There’s forgetting, too. Her return, his awakening: they feel like they’ve journeyed to a city they’ve both visited in dreams. Everything’s familiar, there is much that tugs at the heart, but they don’t know their way around. And there are whole neighbourhoods they’ve never seen.

They set out to learn each other again.

I’ve been alone, she says. Even when there was a man in my bed; maybe particularly then. You don’t know, she says. You truly have no notion. A woman alone in this assassin’s business, this thief’s murderer’s rapist’s business. Sometimes you don’t get paid. And after they steal your money they bootleg your work, they dirty your reputation, they call you whore.

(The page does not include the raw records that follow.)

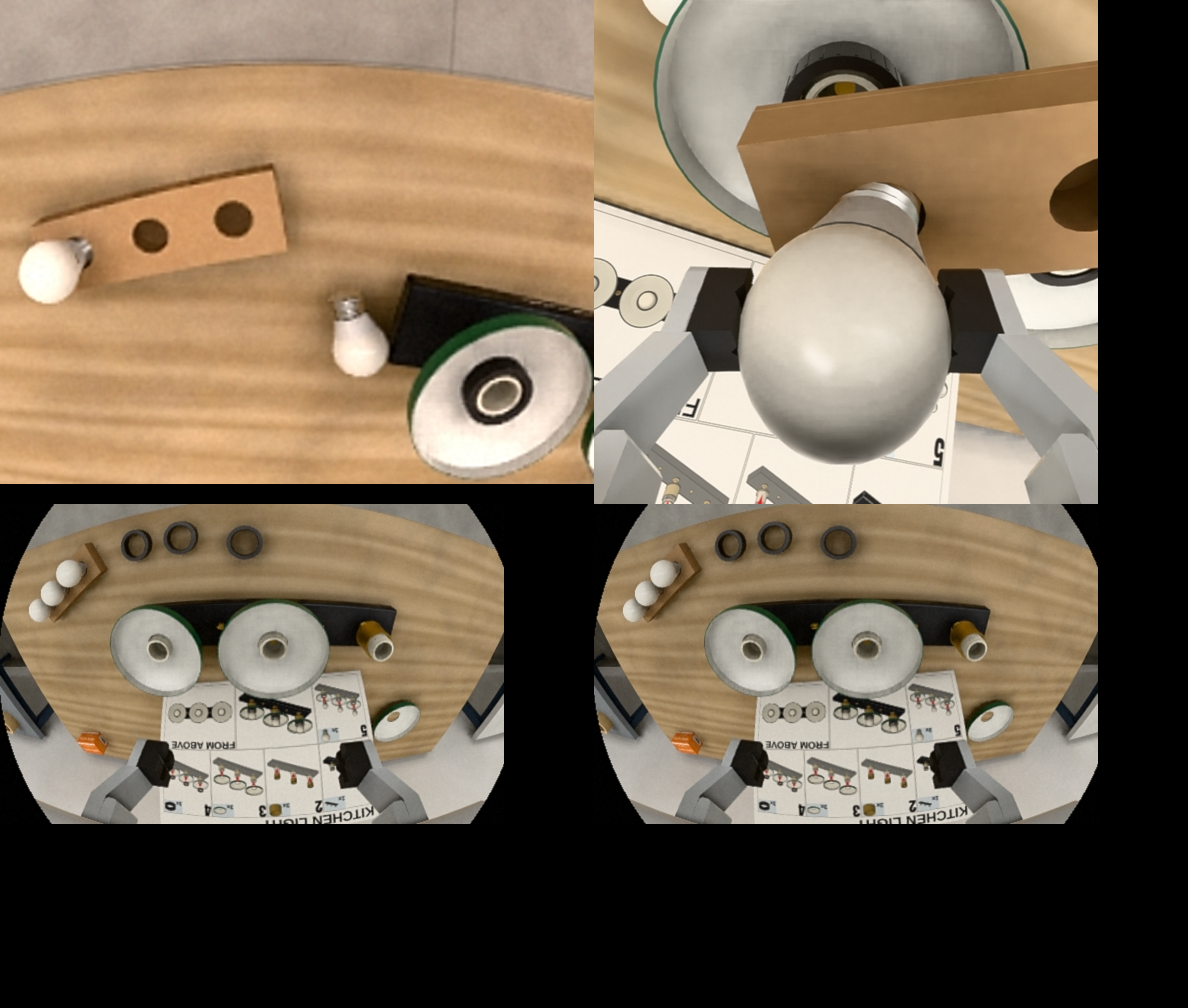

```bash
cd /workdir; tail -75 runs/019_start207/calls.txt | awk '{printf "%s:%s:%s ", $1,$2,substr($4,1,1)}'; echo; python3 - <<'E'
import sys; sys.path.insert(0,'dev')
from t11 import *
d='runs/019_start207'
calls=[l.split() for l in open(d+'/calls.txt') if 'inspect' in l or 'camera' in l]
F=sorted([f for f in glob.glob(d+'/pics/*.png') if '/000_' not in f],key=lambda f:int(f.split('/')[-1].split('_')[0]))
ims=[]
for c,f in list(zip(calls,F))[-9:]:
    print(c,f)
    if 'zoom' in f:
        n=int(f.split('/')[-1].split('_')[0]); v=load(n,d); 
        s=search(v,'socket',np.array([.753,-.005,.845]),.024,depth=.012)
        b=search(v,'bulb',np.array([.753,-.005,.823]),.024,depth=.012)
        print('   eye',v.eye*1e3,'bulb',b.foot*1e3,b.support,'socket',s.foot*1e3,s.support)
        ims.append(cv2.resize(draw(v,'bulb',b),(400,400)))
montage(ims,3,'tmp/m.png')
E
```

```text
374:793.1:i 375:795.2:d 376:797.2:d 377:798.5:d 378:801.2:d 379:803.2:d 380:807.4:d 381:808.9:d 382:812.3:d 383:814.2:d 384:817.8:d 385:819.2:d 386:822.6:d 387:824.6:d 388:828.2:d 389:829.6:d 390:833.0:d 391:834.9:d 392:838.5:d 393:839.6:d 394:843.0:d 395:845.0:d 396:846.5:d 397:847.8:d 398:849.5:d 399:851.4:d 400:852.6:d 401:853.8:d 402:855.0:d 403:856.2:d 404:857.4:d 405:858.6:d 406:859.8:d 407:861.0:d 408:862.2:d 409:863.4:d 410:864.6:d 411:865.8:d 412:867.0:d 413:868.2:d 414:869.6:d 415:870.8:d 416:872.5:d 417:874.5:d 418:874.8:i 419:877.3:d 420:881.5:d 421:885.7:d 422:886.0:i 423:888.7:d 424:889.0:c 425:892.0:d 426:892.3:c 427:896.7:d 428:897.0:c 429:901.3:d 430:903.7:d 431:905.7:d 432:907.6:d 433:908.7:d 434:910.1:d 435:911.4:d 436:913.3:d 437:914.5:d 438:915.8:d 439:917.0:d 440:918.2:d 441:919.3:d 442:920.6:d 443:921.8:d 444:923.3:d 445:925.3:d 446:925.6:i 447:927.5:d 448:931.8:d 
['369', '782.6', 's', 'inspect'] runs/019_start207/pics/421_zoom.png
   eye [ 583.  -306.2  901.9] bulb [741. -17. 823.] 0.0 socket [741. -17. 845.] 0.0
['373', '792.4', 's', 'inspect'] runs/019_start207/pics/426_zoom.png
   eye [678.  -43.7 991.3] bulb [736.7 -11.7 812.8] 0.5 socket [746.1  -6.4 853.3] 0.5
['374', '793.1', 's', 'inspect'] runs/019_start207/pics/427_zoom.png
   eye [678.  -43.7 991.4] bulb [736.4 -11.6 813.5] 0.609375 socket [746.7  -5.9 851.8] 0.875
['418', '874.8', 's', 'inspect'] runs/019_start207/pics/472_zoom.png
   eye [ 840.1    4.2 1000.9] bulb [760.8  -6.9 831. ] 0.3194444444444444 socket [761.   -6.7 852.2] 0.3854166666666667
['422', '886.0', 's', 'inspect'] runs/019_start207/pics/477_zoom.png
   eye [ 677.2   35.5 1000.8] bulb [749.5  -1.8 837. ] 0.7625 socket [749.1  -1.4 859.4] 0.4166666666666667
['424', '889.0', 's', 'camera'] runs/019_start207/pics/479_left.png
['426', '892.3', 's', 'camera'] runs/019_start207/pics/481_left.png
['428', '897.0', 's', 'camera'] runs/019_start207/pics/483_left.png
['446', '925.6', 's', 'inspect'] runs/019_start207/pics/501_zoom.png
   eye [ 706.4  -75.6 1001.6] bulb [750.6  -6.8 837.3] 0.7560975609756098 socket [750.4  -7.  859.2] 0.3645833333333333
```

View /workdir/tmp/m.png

You don’t want to know what I have done. I have danced in a G-string in dirty Midwest dives. Bums in Atlantic City bars have put their hands on me, but I always knew I was a queen in exile, I had that
in me?, the waiting?, the knowing my kingdom would come. One day, I knew, the poor would beg me for money and I would say, no dice, jack, I did my hustling, go do yours. People. Always hitting you up, always hitching a ride.

He says, weakly, you sound like you’ve lived a hundred years.

Two hundred, she says. My heart broke open and history fell in. That, and the future too. I go back a century to ugly Ma Rainey preaching Trust No Man, and forward a century to some space kitty floating weightless round the moon and singing to a stadium in the sky. I sat at the feet of Memphis Minnie, who’s only just alive?, a fat balloon in a wheelchair now, she stopped crying just long enough to boast how she out-guitared Broonzy and to teach me the Minnie-Jitis. And what Holiday said about herself you know to be true of me. I was a woman when I was sixteen. Now I’m old as money, old as gold. Now I’m old as love.